Slone Partners: How, when and why did oncology become your life’s work? Was there a specific “aha” moment where you consciously made the decision to help solve one of humanity’s grandest challenges?
Dr. June: Lisa Rosenbaum, M.D. wrote about the strange quirks of fate that led to CAR T cells (New England J Medicine, 377(14), 1313, 2017). To quote from her article “So many times, I almost had to quit. June spent his early career developing a technique to boost immune function in patients with HIV by modifying their T cells and inducing proliferation ex vivo. Though he and his colleague Bruce Levine would later build on this technique to engineer patients’ T cells to attack leukemia, June might have continued focusing solely on the basic science. But in 1996, his 41-year-old wife was diagnosed with ovarian cancer.” When my first wife Cindy was diagnosed with metastatic cancer, it galvanized me to turn from basic science research and I then placed the translational science of developing CAR T cells on the front burner. I’ve discussed this in more detail in a recent TED talk. I am forever grateful to my colleagues Bruce Levine, Jim Riley, Anne Chew, Yangbing Zhao, and Michael Milone, and many others, including my second wife Lisa Speicher who helped get me through that tragedy and turn CAR T cells into a reality. It is not unrealistic to expect that one day CAR T cells will cure ovarian cancer.

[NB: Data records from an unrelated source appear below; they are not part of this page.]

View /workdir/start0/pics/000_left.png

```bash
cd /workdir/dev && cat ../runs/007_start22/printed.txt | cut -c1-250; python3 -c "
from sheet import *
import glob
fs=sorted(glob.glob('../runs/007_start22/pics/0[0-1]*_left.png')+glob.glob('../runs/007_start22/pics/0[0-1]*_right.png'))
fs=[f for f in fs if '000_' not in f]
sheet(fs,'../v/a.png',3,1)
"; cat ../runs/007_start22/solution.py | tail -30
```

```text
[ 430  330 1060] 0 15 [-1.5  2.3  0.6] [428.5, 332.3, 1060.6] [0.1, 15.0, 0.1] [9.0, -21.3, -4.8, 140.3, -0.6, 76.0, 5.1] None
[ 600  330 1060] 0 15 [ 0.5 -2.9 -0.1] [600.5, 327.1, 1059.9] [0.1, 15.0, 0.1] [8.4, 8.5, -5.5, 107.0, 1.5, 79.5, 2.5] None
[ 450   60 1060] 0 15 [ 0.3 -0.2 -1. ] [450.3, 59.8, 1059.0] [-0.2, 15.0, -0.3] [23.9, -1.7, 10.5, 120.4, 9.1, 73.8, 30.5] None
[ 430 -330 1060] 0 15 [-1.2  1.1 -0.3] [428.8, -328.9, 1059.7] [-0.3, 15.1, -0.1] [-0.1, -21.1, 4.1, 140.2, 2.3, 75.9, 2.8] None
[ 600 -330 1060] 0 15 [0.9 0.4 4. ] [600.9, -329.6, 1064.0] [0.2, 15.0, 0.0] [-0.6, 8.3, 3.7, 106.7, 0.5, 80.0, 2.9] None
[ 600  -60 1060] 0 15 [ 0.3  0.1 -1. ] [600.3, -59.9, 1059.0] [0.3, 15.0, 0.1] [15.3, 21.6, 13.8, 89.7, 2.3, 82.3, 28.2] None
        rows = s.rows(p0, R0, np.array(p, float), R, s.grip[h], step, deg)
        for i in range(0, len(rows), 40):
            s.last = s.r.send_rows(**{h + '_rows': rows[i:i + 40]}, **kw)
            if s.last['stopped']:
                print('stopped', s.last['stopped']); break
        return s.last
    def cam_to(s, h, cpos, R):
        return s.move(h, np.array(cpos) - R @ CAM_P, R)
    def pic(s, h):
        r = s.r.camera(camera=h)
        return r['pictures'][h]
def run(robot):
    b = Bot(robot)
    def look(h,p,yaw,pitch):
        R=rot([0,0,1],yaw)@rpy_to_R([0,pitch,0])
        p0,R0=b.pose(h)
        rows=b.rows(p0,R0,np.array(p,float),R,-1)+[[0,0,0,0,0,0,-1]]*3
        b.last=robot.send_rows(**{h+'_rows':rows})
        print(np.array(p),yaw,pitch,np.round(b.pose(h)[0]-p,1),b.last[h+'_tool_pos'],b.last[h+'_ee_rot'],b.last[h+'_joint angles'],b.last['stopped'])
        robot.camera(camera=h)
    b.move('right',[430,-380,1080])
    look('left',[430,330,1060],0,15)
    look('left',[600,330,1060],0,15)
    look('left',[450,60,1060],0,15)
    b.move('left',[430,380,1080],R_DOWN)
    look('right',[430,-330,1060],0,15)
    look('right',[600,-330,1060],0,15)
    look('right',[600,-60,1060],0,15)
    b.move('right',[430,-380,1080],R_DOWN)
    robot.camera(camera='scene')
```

Slone Partners: What makes you personally happy?
Dr. June: I’d have to say that the answer to this question changes with the passing years. Early in my career I was intensely devoted with 24×7 attention to bench scientific research. I have some regrets that this maniacal focus, which eventually resulted in cancer breakthroughs, came at some costs to my success as a father and spouse at home. However, now what is most personally rewarding to me is teaching in my laboratory and at home. I am basically a “coach” for a large team of scientists and students at work. At home, I’m blessed with 5 children and 4 grandchildren, and I try to divide my time equally amongst them. I enjoy long hikes in the mountains with my wife Lisa. Some of my best ideas come to me on long bike rides. Work-life balance is surely the hardest issue that faces me.